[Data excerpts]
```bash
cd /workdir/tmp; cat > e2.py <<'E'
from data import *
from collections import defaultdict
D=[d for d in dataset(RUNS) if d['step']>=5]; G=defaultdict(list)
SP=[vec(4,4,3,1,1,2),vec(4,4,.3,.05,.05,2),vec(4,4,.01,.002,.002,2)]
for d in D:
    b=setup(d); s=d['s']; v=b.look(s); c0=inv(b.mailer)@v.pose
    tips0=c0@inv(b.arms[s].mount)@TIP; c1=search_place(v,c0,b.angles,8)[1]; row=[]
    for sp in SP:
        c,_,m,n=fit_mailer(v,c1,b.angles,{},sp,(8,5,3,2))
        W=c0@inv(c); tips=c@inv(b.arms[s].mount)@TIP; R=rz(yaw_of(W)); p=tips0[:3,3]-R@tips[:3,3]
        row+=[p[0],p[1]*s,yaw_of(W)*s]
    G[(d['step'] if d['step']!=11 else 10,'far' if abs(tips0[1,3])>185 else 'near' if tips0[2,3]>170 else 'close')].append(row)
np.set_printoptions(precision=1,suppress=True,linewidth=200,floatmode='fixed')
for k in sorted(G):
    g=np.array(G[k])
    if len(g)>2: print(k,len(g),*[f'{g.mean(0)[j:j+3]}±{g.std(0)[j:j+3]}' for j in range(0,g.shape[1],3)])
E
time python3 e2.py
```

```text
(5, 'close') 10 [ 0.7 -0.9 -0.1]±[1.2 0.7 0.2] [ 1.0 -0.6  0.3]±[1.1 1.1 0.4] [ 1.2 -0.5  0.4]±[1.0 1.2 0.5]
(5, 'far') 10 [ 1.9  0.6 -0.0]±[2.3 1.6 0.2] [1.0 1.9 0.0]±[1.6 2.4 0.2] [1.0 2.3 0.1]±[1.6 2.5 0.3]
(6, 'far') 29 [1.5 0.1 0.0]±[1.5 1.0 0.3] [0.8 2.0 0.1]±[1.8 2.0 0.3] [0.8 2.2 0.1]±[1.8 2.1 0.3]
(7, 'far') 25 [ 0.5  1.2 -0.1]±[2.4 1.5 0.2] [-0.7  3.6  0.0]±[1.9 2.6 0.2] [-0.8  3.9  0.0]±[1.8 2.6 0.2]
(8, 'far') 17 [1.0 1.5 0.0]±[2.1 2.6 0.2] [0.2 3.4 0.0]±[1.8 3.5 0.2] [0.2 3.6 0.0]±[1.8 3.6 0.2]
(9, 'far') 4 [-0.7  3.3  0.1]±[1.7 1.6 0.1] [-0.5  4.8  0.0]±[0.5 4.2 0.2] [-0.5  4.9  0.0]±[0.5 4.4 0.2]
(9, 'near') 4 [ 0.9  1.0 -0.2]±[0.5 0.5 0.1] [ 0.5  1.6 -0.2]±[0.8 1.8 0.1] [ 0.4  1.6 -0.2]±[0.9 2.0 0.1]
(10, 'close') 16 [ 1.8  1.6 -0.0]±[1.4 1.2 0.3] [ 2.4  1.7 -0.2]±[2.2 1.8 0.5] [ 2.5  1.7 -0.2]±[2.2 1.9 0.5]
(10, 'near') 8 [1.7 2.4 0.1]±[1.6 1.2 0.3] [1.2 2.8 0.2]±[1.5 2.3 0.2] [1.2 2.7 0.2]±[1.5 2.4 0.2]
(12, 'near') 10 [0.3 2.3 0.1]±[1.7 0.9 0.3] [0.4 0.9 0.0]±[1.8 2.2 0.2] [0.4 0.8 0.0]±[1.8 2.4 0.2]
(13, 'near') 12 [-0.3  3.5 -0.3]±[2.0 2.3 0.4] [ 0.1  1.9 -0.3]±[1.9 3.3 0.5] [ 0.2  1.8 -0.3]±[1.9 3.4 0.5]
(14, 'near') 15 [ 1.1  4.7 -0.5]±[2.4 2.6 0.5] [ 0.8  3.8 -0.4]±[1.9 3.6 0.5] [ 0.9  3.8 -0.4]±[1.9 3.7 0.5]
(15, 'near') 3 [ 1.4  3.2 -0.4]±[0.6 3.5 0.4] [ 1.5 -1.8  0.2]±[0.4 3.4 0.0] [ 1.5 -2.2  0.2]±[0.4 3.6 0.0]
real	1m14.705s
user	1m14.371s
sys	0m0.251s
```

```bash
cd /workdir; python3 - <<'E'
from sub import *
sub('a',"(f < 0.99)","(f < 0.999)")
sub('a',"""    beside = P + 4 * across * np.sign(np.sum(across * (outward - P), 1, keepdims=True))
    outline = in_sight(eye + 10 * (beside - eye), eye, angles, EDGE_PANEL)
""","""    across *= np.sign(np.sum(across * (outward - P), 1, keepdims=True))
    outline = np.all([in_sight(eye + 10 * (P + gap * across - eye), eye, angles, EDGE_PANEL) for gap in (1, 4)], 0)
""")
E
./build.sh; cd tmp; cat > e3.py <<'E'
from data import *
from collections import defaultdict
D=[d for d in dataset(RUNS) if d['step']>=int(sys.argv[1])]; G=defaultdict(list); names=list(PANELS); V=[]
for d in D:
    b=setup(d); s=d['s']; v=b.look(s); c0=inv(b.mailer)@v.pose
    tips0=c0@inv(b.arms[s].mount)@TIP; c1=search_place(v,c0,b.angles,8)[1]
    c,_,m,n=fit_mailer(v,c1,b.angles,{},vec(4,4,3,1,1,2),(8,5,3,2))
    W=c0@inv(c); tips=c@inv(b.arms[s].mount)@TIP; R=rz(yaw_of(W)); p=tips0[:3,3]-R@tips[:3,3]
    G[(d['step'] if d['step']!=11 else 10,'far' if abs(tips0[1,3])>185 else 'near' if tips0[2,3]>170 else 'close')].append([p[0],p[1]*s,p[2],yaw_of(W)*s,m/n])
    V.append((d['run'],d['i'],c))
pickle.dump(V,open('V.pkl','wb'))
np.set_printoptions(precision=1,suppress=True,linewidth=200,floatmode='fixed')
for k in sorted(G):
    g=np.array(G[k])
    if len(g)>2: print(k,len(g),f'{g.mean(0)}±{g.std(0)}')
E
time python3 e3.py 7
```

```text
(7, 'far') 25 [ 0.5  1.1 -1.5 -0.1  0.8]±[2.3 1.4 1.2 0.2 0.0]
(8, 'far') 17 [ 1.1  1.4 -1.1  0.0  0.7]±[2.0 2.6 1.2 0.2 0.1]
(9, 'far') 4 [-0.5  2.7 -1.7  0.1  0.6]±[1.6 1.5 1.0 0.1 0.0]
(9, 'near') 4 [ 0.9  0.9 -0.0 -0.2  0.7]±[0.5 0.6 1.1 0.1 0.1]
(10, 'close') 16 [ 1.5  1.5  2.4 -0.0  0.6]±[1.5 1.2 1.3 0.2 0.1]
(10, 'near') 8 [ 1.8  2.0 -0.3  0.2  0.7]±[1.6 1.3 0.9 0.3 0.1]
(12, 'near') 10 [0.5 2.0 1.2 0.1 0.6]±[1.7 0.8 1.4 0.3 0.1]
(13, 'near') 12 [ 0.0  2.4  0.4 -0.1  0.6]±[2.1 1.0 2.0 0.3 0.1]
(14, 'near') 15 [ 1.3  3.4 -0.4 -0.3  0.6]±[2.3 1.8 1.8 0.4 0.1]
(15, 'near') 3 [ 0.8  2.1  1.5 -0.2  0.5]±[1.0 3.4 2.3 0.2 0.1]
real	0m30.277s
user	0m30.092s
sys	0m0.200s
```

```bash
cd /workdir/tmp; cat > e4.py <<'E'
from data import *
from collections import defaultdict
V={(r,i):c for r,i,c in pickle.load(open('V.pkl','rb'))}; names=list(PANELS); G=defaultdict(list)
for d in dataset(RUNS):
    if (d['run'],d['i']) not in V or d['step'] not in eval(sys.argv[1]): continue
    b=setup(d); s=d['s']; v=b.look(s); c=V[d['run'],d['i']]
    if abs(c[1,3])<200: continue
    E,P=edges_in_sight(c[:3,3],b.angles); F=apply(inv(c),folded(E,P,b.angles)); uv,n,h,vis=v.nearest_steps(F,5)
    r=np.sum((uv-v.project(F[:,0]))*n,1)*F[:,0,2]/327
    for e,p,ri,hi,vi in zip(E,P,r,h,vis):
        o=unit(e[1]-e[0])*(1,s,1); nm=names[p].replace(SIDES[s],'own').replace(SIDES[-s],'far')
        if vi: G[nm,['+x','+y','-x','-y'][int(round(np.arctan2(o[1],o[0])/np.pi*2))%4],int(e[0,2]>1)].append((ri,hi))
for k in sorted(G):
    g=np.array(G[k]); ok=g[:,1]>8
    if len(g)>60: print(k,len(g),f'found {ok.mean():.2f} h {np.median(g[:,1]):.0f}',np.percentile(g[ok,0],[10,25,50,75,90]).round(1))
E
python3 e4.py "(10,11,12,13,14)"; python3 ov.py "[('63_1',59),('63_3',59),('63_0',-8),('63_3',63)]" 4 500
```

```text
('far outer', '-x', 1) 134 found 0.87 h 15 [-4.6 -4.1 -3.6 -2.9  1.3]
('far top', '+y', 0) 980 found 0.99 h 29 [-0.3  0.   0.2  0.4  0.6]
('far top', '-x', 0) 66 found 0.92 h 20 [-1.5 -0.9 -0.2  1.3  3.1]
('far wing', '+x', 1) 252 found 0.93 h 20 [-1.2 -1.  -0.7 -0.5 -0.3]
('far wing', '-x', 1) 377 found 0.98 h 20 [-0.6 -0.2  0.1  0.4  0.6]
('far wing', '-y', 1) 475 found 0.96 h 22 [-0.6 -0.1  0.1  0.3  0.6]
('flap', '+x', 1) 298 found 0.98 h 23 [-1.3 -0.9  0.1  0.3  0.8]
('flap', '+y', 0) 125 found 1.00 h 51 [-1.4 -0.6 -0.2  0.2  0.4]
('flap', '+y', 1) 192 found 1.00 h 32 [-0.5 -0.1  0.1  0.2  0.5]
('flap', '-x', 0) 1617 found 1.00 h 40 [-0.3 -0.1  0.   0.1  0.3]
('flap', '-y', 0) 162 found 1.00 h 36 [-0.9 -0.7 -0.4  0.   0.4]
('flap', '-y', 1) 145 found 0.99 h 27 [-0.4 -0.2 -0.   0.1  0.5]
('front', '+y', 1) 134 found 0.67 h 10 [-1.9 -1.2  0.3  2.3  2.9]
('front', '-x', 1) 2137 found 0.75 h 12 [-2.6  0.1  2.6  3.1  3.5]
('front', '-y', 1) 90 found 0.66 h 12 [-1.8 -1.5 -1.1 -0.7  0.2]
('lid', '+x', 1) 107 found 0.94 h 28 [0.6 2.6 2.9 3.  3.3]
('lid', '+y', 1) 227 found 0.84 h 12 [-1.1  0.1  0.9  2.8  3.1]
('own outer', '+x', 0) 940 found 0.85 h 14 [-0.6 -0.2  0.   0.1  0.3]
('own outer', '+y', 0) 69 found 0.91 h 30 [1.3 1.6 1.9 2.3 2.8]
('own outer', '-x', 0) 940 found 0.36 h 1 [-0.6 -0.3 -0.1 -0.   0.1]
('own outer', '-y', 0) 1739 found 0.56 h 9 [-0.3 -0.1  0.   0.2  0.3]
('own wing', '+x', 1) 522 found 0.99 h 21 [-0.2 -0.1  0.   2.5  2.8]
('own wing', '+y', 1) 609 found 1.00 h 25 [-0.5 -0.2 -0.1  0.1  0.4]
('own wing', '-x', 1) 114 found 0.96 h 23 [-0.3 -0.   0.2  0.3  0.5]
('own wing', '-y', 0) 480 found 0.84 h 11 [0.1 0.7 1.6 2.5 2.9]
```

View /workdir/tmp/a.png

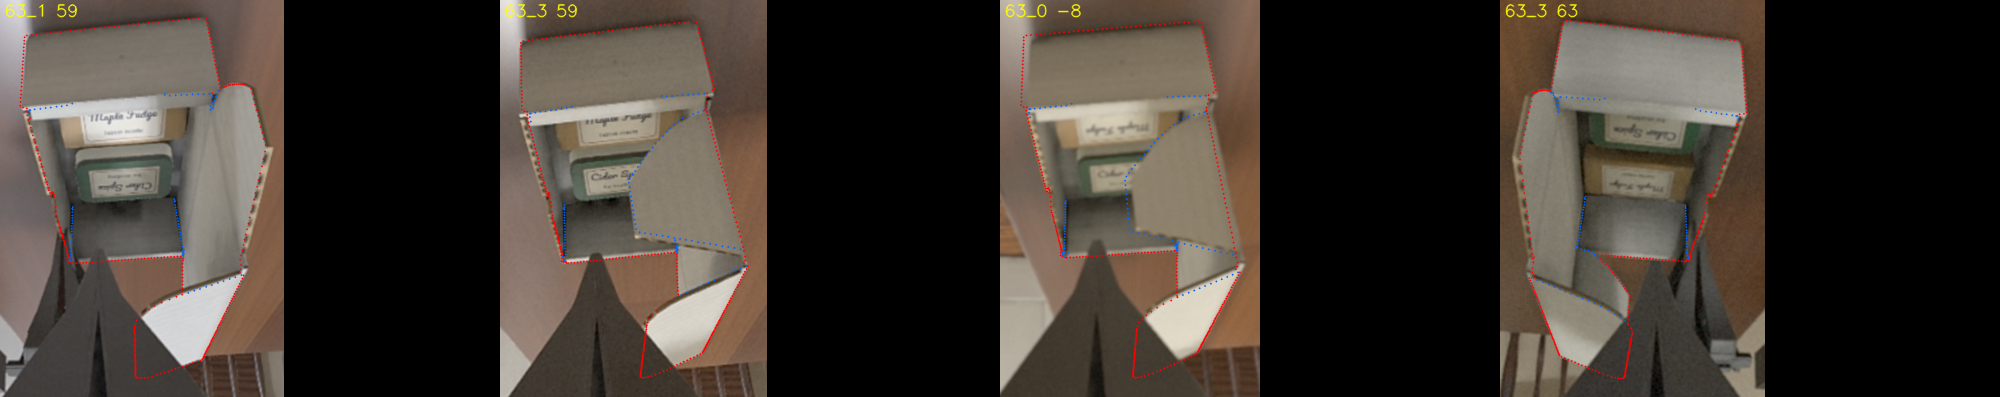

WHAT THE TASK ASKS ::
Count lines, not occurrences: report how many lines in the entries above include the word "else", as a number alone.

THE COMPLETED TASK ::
2